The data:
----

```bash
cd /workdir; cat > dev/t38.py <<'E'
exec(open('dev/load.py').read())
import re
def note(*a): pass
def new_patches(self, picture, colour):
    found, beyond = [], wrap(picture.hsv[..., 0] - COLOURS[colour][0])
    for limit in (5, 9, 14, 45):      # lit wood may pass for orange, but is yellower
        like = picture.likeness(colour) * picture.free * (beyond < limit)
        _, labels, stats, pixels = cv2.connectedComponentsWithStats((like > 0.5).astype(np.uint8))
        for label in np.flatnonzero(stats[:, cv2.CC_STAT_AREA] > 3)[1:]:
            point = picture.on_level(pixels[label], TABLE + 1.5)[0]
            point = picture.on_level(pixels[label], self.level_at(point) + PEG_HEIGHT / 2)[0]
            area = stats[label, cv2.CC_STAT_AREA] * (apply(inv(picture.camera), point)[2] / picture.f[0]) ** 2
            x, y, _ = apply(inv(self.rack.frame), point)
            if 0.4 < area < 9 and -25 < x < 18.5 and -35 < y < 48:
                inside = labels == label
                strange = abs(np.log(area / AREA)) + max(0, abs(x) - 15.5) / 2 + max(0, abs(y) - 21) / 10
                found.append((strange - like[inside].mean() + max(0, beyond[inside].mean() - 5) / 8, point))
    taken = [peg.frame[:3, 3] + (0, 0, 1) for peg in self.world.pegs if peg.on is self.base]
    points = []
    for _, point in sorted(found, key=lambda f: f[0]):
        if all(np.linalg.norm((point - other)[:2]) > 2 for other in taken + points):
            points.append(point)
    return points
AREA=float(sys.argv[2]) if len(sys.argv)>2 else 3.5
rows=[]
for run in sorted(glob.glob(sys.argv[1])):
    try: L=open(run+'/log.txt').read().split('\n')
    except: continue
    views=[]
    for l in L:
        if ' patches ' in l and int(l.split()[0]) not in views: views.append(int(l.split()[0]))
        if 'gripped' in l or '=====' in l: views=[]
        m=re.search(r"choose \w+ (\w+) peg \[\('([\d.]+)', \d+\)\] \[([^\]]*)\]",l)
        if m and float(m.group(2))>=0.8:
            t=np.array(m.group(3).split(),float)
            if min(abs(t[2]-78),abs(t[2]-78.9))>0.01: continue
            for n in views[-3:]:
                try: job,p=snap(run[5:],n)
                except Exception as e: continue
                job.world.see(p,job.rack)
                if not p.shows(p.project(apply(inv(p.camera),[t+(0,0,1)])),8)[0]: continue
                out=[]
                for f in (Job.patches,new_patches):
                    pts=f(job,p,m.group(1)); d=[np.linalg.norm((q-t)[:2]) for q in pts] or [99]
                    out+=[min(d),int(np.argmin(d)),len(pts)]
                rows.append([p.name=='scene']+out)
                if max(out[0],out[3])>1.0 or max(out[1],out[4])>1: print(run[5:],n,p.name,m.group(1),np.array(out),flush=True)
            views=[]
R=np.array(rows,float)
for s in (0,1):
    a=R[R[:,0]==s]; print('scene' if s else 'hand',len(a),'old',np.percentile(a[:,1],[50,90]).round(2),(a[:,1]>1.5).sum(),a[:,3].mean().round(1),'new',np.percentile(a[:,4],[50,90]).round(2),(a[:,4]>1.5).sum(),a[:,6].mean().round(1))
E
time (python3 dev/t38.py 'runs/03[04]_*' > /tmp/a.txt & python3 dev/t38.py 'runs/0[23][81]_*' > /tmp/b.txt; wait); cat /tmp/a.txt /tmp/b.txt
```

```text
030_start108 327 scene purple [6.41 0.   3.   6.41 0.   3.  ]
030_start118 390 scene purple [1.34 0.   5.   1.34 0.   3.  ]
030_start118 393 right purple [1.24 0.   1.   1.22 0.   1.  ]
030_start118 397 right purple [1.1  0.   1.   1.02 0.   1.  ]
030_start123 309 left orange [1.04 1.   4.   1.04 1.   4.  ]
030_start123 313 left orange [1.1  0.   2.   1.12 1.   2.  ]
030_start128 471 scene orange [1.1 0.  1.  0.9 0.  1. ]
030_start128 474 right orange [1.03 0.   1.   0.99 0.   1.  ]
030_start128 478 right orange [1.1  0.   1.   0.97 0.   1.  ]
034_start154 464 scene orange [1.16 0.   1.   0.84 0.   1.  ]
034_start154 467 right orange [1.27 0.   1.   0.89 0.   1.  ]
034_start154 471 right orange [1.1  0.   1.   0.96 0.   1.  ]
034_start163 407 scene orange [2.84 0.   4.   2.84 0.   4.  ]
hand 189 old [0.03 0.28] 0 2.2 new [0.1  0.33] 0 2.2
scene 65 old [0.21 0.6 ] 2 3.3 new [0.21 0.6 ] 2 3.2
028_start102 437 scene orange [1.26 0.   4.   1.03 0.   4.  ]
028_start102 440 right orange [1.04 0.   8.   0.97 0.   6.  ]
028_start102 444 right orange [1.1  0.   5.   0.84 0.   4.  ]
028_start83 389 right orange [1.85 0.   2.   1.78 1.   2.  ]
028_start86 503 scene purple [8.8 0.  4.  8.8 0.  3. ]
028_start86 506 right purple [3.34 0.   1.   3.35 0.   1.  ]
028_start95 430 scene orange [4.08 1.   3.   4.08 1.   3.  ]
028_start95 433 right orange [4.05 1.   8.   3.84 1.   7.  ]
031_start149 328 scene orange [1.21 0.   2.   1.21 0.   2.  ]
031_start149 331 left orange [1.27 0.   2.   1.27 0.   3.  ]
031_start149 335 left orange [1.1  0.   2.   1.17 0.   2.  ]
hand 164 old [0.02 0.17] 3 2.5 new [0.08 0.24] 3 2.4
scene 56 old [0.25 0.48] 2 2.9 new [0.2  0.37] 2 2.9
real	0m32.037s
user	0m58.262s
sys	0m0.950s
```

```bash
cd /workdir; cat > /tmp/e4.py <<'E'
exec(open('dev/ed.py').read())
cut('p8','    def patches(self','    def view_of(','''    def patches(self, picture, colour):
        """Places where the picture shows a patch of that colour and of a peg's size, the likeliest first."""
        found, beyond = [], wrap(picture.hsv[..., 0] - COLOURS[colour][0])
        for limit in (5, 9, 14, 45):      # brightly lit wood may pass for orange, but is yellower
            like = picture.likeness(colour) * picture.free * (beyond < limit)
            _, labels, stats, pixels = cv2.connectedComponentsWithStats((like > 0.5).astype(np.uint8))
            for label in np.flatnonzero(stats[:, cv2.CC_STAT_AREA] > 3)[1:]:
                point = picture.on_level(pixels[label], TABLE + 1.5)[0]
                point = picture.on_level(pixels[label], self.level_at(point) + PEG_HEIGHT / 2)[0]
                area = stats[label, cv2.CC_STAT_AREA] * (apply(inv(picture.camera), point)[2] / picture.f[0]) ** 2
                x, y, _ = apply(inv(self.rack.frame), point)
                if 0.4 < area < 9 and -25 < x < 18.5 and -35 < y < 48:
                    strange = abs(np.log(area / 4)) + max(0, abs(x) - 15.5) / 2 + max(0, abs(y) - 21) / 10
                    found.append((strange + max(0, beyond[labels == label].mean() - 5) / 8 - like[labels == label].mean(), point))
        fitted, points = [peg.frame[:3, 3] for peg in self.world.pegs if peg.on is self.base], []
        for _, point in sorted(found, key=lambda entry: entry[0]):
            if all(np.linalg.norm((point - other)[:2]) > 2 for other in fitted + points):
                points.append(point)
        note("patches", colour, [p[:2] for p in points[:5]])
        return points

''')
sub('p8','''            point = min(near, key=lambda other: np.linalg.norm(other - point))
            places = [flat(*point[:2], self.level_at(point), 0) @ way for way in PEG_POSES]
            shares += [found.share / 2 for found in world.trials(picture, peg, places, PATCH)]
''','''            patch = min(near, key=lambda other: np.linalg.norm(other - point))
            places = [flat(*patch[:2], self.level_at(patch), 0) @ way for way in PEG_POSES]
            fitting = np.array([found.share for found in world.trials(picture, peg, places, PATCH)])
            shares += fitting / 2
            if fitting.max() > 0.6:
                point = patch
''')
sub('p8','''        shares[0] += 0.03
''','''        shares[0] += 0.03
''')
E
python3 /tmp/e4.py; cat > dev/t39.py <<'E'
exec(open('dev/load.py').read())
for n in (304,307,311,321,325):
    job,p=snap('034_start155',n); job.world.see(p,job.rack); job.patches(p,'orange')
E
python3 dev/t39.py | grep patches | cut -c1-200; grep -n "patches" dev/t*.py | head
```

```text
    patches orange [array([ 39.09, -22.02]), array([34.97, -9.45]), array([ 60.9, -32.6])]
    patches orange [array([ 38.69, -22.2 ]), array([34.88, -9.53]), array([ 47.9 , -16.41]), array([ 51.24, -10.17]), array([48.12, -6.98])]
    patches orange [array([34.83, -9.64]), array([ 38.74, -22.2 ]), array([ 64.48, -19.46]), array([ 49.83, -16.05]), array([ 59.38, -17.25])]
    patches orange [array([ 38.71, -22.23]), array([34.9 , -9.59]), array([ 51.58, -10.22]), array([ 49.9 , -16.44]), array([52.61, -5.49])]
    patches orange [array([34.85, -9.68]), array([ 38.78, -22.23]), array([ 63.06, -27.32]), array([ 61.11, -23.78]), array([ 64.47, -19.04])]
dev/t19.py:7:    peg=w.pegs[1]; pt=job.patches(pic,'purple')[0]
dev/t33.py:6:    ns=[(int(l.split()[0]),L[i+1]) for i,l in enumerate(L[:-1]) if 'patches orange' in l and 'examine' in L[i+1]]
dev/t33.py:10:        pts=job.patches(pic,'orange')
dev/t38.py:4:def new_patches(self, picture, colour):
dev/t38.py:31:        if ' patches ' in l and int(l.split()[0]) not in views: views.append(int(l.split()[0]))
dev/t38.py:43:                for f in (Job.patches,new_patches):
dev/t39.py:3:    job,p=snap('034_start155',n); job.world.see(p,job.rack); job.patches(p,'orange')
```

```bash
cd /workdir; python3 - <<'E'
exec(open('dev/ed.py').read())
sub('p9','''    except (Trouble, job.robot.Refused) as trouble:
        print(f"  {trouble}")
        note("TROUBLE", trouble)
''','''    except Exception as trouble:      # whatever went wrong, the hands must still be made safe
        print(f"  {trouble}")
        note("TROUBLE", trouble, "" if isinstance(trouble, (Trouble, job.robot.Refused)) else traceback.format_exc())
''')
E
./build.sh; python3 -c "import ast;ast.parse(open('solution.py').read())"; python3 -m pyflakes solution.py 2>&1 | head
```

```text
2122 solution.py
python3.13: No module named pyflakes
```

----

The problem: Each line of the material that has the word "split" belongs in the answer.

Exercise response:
    try: L=open(run+'/log.txt').read().split('\n')
        if ' patches ' in l and int(l.split()[0]) not in views: views.append(int(l.split()[0]))
            t=np.array(m.group(3).split(),float)
dev/t33.py:6:    ns=[(int(l.split()[0]),L[i+1]) for i,l in enumerate(L[:-1]) if 'patches orange' in l and 'examine' in L[i+1]]
dev/t38.py:31:        if ' patches ' in l and int(l.split()[0]) not in views: views.append(int(l.split()[0]))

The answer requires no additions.